Seit Januar 2017 finden Sie unter der Rubrik „Geist und Seele“ im Freisinger Stadtmagazin FINK von mir beantwortete Fragen zu Themen rund um unseren Körper, Geist und Seele.
Hier der aktuelle Beitrag im Original zum Herunterladen: www.fink-magazin.de/ausgaben/januar-2017/
Vorsätze
„Mehr Sport, keine Zigarette mehr, weniger Essen: Ist es gut und zielführend, dem Jahreswechsel so ein hohes Gewicht zu verleihen? Ganz nach dem Motto: Jetzt wird alles anders?“
Generell sind traditionelle Rituale für unsere Seele bedeutsame Sicherheiten. Vor allem in unserer heutigen individualistisch, globalisierten Welt, in der viele Werte nebeneinander bestehen, sind sie Halt und geben uns ein Geborgenheitsgefühl.
Werden sie, wie der Jahreswechsel, von vielen Menschen begangen, kann sie uns eine zusätzliche Kraft geben, weil sich eben Viele zu dieser Zeit etwas vornehmen und Neues in Ihr Leben lassen wollen. Sozusagen, können wir von der gemeinschaftlichen Welle des Aufbruchsgefühls profitieren und uns in und von der Gemeinschaft in unserem Vorhaben mittragen lassen. Der berühmte Gruppenzwang kann somit ebenfalls in positiver Weise wirken.
Bei den Neujahrsvorsätzen sollten wir uns für ihr Gelingen allerdings weitere Fragen stellen. Zwei sehr bedeutsame sind:
- Aus welchen Motiven heraus will ich etwas verändern?
- Welche Funktion erfüllen meine bisherigen Mustern, Verhaltensweisen, Gewohnheiten…für meinen Geist, meine Seele, meinen Körper?
„Wieso scheitern gute Vorsätze bei den meisten über kurz oder lang?“
Bei Vorsätzen für das kommende Neue Jahr ist es wichtig sich zu fragen: „Aus welchem Motiv heraus habe ich mir diesen Vorsatz vorgenommen?“ Weil es gesünder wäre, weil ich schon immer einmal…, weil mein Partner/meine Partnerin mir damit länger in den Ohren liegt?

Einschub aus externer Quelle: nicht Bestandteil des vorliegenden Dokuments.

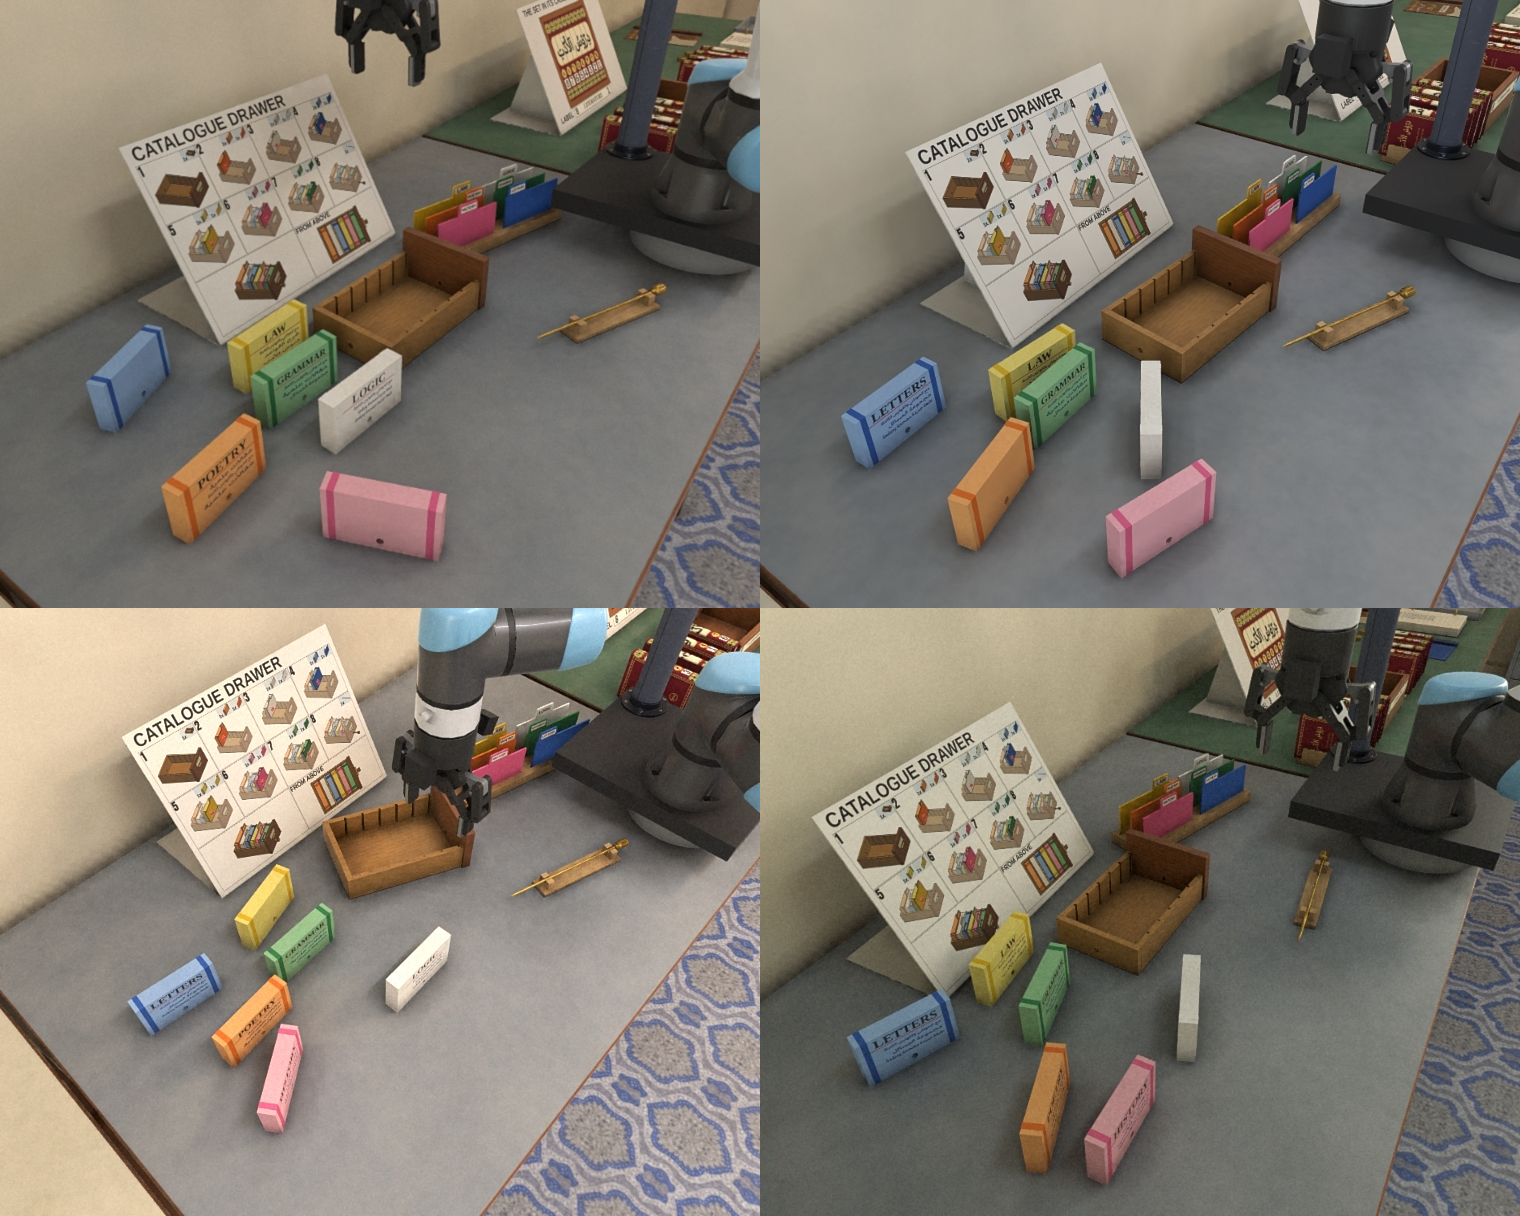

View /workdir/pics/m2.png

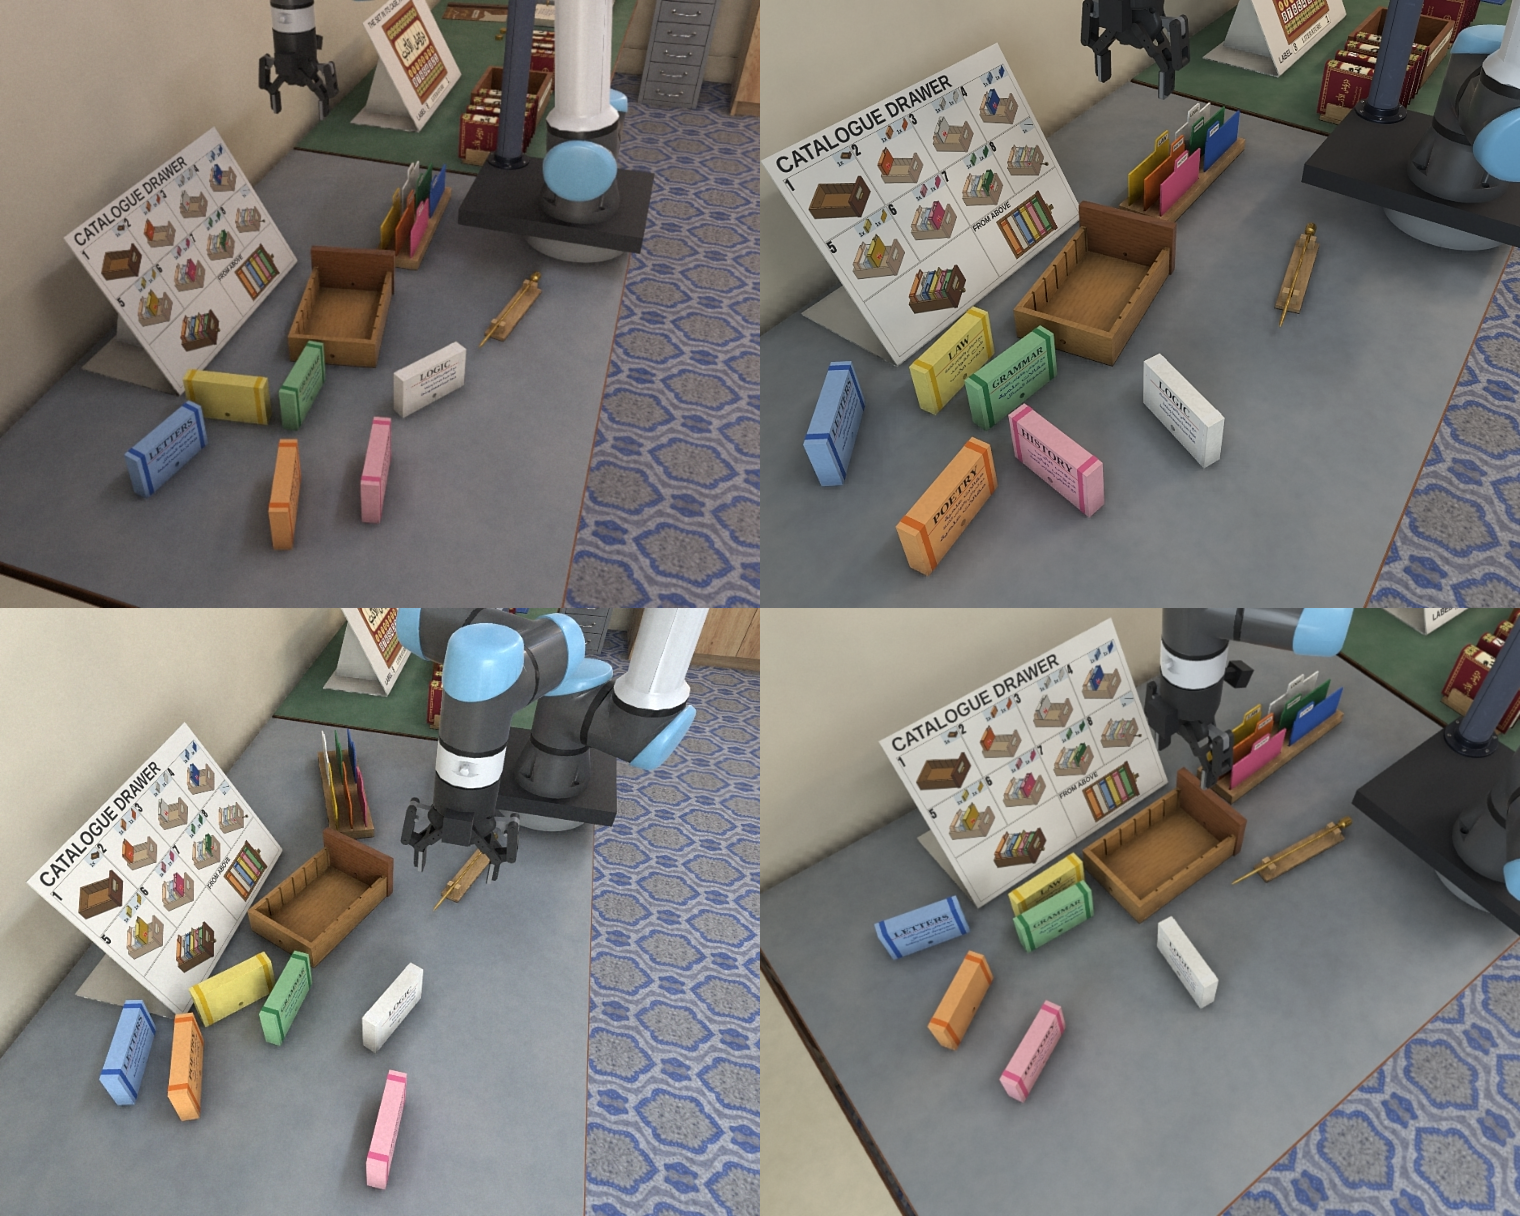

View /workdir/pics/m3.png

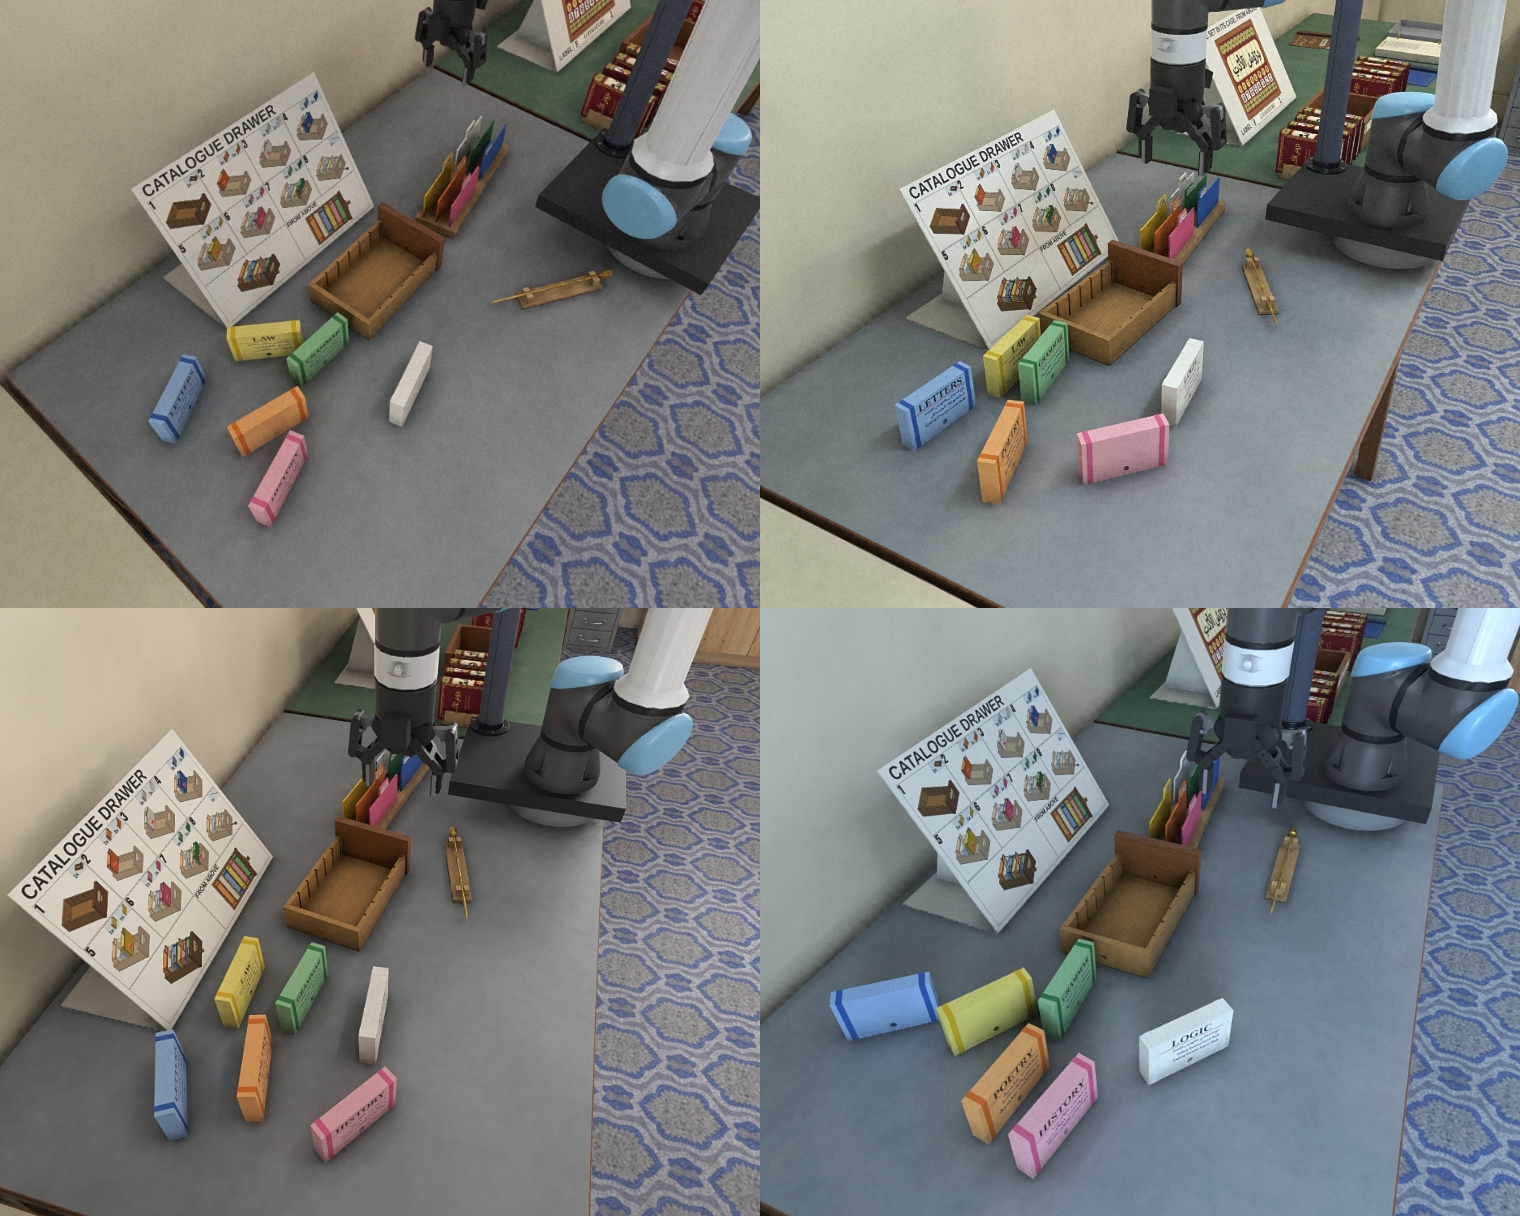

Ein Vorsatz kann nur gelingen, wenn sie zum einen tatsächlich in meinen Alltag integriert werden kann (Zeit, Raum, Kapazität…). Bin ich die nächsten drei Monate beruflich, stark in einem Projekt zeitlich und körperlich eingespannt, wird es schwer noch eine Ernährungsumstellung einzubauen, ebenso wie die einstündige Fahrt zweimal in der Woche zur Skigymnastik. Das sind Gründe, die rein vor dem Hintergrund unseres realen Alltagslebens, Vorsätze scheitern lassen können. Realistische Entscheidungen zu realistischen Momenten zu treffen ist hier die Kunst und kann uns gewünschte Erfolgserlebnisse bescheren.
Ein weiteres Dilemma mit Vorsätzen für das Neue Jahr ist, wir entscheiden uns mit unserem Kopf – schlimmer noch mit unserem „Kopfkino“ – dafür und so treffen wir tatsächlich Entscheidungen, die unserer Realität genauso fern liegen wie die Blockbuster aus Hollywood. Aus einer Vorstellung und nicht aus unserem Bauch oder Herzen heraus.
Gelingen kann ein Vorsatz, wenn ich tatsächlich etwas wähle, das ich bereits immer gerne tun wollte: Oboe spielen, Aktmalerei, Klettern lernen, kunstvolle Torten kreieren, vier Stunden meiner Lieblingsserie frönen, Kalligraphie, kreatives Nichtstun oder Rennrad fahren – statt einem für mich vernünftigen „Po-Beine-Bauch-Workout“ oder dem Verzicht auf Kohlehydrate.
Meine Bereitschaft es in meinen Alltag – neben Beruf, Familie, Verpflichtungen – einzulassen, ist höher, wenn der neue Vorsatz mir etwas gibt und nicht zusätzlich Zeit, Energie, Kraft und Nerven abverlangt. Wir leben in einer Zeit, in der wir schnell, dicht und sehr viel funktionieren, d.h. wir geben, geben, geben, geben… und vergessen dabei uns selbst wieder anzufüllen: anfüllen mit Entspannung, Zufriedenheit, Freude, Kraft und Lebendigkeit. Erst so kann in uns ein freier Raum geschaffen werden, in der nun die Kapazität vorhanden ist, mich vielleicht auch Themen wie Sport, Essen etc. zuzuwenden.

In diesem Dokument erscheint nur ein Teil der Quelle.